O concelho de Ovar foi um dos mais afetados pela pandemia. Precocemente, a autoridade de saúde do município reconheceu a existência de uma situação epidemiológica compatível com transmissão comunitária ativa. Assim, a 17 de março foi declarado o estado de calamidade em Ovar com efeitos até ao dia 2 de abril.11 Pelos dados oficiais apresentados, a 23 de março de 2020 já se registavam 55 casos confirmados no concelho,12 sendo que nos dias seguintes, houve um aumento significativo no seu número (Figura 2).

Figura 2 Situação epidemiológica em Ovar relativamente ao nº de casos confirmados com SARS-CoV-2 no período de 23 de março a 3 de julho de 2020.12  

Com a entrada em vigor deste despacho, que interditava a deslocação da comunidade vareira ou permanência na via pública, exceto para situações de primeira necessidade, ocorreu o encerramento de vários serviços públicos e de comércio e foi ainda impossibilitada a deslocação para os concelhos adjacentes, com a fixação de uma cerca sanitária.11

A 2 e 17 de abril de 2020, as autoridades nacionais, face ao panorama no País, decidiram a renovação do estado de emergência em Portugal. Apenas a 2 de maio de 2020, o País passou para o estado de calamidade, com apresentação de um plano de desconfinamento em três fases com vista à reabertura gradual de vários setores de atividade.13

Quanto à região de Ovar, o Conselho de Ministros prorrogou, a 2 de abril, os efeitos da declaração de situação de calamidade e a cerca sanitária no município até 17 de abril de 2020.14 Nessa data foram revogadas estas medidas; contudo, o novo decreto que renovou o estado de emergência do País apresentava um artigo onde estavam descritas as limitações especiais aplicáveis no concelho de Ovar.15

O presente relato de prática pretende refletir sobre uma realidade pessoal e profissional muito atual, vivenciada por duas internas de medicina geral e familiar (MGF), que desempenham a sua atividade assistencial numa área rural em Ovar, face à pandemia pela COVID-19. Com o mesmo pretende-se retratar o papel que os cuidados de saúde primários tiveram e têm na prestação de cuidados à população no decorrer desta pandemia, bem como o trabalho desenvolvido e os desafios encontrados pelos profissionais de saúde na sua prática clínica diária, onde a manutenção da saúde, a cura e o tratamento da doença decorrem a par com a COVID-19.

Descrição

Ter-se-á o leitor alguma vez questionado “Qual o meu limite?”, ou já alguma vez terá visto algo no jornal ou na televisão e pensado: “Estas coisas só acontecem nos filmes e nunca em Portugal”? Com certeza que todos os médicos no mundo ter-se-ão questionado sobre estes e outros assuntos.
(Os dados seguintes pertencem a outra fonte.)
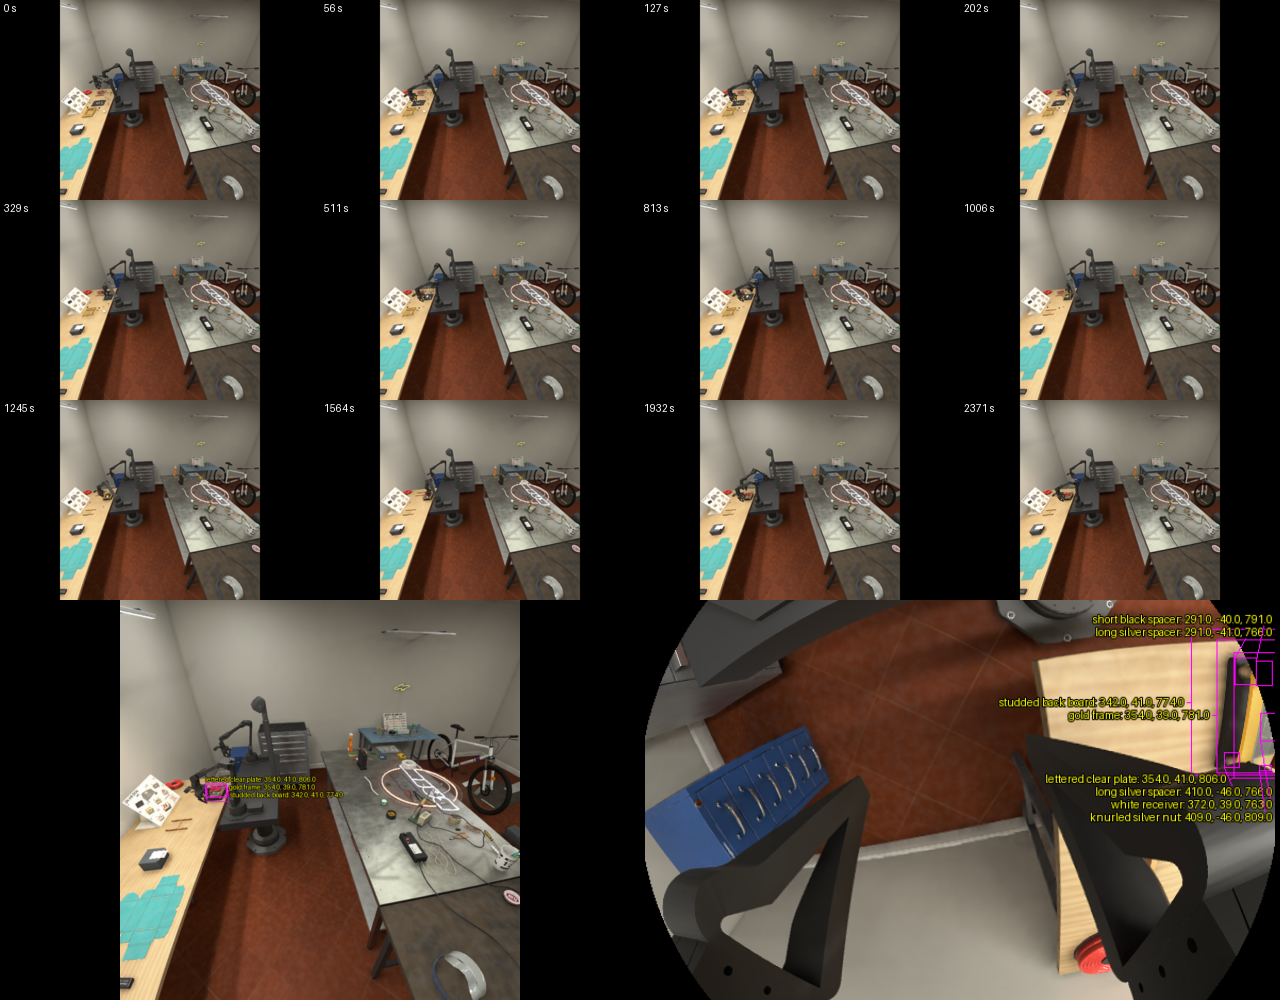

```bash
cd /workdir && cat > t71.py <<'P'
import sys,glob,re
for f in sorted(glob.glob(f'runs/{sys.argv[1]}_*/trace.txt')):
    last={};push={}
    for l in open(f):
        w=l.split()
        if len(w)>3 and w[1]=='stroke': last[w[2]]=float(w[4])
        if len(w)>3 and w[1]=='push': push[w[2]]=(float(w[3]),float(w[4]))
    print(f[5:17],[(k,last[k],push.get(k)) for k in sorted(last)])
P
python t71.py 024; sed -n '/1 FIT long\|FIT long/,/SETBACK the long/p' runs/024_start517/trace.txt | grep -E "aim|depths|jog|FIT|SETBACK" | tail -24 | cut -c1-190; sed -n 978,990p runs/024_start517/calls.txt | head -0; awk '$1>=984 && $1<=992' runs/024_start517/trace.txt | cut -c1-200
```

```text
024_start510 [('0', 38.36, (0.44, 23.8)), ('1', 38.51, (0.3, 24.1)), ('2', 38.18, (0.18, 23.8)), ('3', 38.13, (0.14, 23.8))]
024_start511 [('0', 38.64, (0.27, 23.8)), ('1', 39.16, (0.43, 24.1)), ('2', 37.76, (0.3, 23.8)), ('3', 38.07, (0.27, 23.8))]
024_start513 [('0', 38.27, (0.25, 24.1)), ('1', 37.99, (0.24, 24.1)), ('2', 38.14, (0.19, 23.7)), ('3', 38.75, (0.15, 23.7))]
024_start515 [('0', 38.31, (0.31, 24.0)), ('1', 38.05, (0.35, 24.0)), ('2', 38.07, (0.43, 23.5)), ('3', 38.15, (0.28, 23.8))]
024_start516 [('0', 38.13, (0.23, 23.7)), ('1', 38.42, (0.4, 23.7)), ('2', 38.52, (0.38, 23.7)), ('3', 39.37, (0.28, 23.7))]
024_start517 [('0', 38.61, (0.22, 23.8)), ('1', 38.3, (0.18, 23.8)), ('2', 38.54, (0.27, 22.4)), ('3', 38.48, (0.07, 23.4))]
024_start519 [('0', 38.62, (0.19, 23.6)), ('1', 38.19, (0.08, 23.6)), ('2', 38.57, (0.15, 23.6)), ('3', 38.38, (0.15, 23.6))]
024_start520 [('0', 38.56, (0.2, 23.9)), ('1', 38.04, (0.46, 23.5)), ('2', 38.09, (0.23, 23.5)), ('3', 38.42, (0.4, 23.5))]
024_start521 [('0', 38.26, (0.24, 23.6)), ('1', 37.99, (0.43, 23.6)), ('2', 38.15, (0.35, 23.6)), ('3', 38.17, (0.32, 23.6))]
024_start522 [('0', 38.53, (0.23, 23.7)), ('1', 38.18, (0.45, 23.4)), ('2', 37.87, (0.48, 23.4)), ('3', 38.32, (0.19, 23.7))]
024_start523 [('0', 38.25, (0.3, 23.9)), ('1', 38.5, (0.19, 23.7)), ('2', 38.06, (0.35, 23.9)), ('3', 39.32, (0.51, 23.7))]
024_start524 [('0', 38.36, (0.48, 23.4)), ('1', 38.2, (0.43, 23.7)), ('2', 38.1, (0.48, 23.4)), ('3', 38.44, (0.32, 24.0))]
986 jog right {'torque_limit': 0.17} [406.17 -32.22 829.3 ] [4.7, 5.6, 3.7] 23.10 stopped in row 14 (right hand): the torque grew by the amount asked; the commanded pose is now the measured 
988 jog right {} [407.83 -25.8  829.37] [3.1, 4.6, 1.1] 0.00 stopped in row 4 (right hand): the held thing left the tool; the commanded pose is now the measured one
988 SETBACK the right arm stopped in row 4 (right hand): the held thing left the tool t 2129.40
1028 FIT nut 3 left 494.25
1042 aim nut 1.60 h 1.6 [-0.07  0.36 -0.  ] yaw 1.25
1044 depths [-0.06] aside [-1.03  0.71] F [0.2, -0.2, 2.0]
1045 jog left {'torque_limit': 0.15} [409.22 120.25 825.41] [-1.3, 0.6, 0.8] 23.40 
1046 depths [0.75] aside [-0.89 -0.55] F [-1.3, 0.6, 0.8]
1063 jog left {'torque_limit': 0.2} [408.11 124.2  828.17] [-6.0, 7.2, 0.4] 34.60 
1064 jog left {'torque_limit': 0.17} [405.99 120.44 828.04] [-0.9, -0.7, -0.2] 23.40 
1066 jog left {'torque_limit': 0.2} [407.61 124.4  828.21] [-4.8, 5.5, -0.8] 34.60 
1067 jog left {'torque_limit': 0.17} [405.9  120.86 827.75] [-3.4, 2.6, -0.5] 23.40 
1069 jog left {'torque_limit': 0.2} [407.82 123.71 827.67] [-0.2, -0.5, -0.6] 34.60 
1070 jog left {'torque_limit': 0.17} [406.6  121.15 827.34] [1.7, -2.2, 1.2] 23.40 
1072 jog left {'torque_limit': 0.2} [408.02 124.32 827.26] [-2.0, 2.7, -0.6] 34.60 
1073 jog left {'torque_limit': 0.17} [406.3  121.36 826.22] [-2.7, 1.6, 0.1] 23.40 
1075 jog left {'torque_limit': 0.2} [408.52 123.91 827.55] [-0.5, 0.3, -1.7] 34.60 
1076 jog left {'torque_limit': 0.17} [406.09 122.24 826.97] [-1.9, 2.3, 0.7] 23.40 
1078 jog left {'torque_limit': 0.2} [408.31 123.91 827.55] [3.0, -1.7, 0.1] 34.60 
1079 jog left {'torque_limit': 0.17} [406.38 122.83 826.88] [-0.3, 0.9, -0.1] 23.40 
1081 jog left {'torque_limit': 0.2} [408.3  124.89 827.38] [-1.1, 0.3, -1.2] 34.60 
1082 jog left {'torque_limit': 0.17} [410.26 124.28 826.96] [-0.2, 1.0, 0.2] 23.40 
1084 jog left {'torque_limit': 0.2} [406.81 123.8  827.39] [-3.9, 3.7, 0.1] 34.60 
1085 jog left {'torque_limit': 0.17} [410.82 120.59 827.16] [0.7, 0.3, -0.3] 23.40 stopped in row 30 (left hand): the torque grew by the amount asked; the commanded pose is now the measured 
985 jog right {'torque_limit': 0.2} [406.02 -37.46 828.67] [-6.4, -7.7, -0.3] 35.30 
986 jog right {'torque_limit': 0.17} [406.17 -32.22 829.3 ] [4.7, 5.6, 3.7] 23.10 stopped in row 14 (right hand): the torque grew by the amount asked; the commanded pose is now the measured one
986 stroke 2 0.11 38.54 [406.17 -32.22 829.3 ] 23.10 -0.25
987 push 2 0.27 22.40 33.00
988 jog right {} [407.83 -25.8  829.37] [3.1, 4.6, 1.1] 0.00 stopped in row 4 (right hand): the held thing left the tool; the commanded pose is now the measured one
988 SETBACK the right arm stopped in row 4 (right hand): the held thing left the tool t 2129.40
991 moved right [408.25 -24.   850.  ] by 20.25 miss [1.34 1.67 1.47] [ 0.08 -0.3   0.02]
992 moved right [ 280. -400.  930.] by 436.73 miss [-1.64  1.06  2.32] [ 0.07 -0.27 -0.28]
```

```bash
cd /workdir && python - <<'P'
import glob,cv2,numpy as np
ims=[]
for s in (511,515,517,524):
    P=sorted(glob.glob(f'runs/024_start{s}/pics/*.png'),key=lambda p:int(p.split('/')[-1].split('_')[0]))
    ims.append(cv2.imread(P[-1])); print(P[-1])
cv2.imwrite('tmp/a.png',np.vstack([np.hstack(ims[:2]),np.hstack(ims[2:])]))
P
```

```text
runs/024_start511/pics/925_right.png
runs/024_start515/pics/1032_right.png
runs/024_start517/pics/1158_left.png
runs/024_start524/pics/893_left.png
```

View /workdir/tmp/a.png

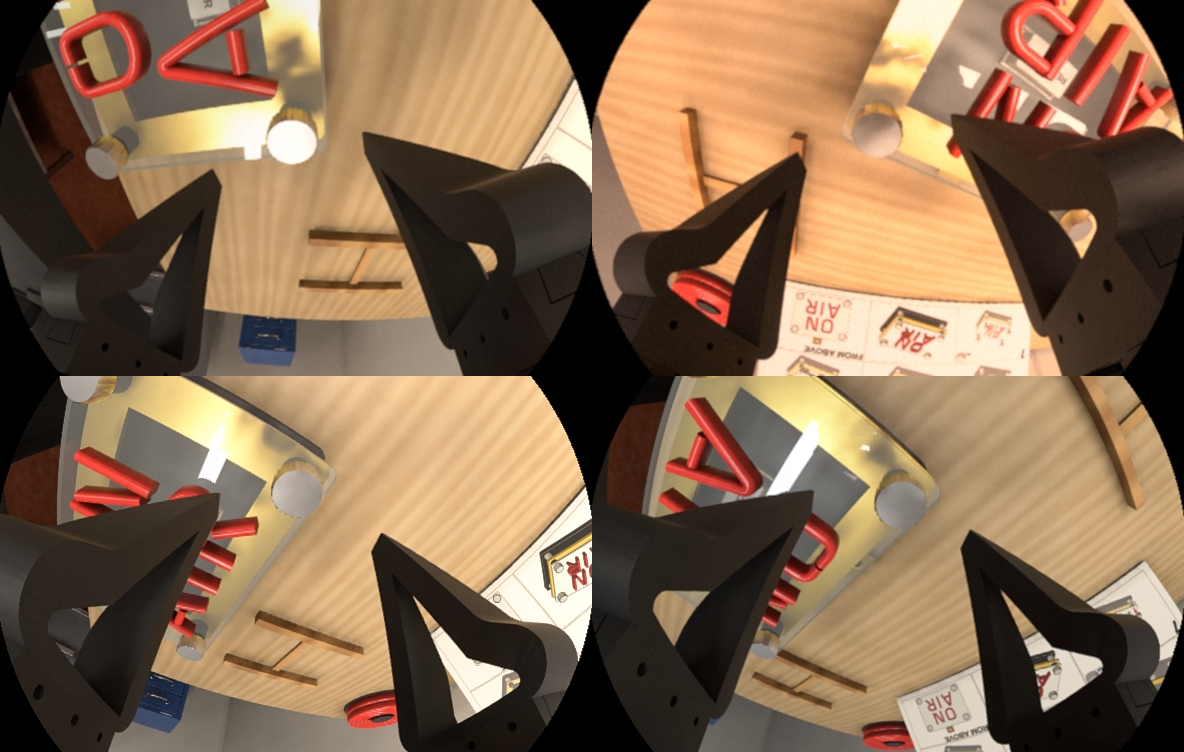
Duas internas de MGF, que trabalham numa Unidade de Saúde Familiar (USF) na zona rural de Ovar, desta vez não conhecida pelo seu mágico Carnaval, mas antes pela cerca sanitária, relatam a experiência que vivenciaram nesse período.

Com o surgimento dos primeiros casos confirmados de infeção em Portugal foi necessária a aplicação de um conjunto de medidas nas instituições de saúde. No caso particular desta USF foram estabelecidos procedimentos e circuitos, tendo por base as orientações emanadas pela Direção-Geral da Saúde (DGS). A primeira medida passou pela criação de uma equipa de trabalho, composta por um elemento de cada corpo clínico, para pensar e delinear as estratégias a implementar, de modo que os profissionais de saúde atuassem de forma célere e adequada perante um caso suspeito, com vista à prevenção e controlo da disseminação da infeção.

As estratégias inicialmente implementadas passaram pela sensibilização da população, através de cartazes informativos para desinfeção das mãos com solução antissética à entrada da USF, bem como avaliação da presença de sintomas, como tosse, febre ou dispneia. Se o utente fosse considerado caso suspeito deveria colocar uma máscara cirúrgica e seria encaminhado para o local de isolamento. De imediato a situação seria reportada ao médico para entrar em contacto com a Linha de Apoio ao Médico (LAM). Assim, surgiu um dos primeiros obstáculos. Apesar de o edifício ter sido inaugurado há cerca de dois anos, não apresentava nenhum gabinete com as características para a sala de isolamento proposta, nomeadamente ter uma casa de banho perto para uso exclusivo apenas do utente, paredes facilmente lavadas, mobiliário confortável e telefone.

Depois de algum tempo a refletir sobre este assunto e em concordância com a autoridade de saúde local, a solução passou por definir uma das casas de banho como sala de isolamento por cumprir os requisitos necessários para a mesma.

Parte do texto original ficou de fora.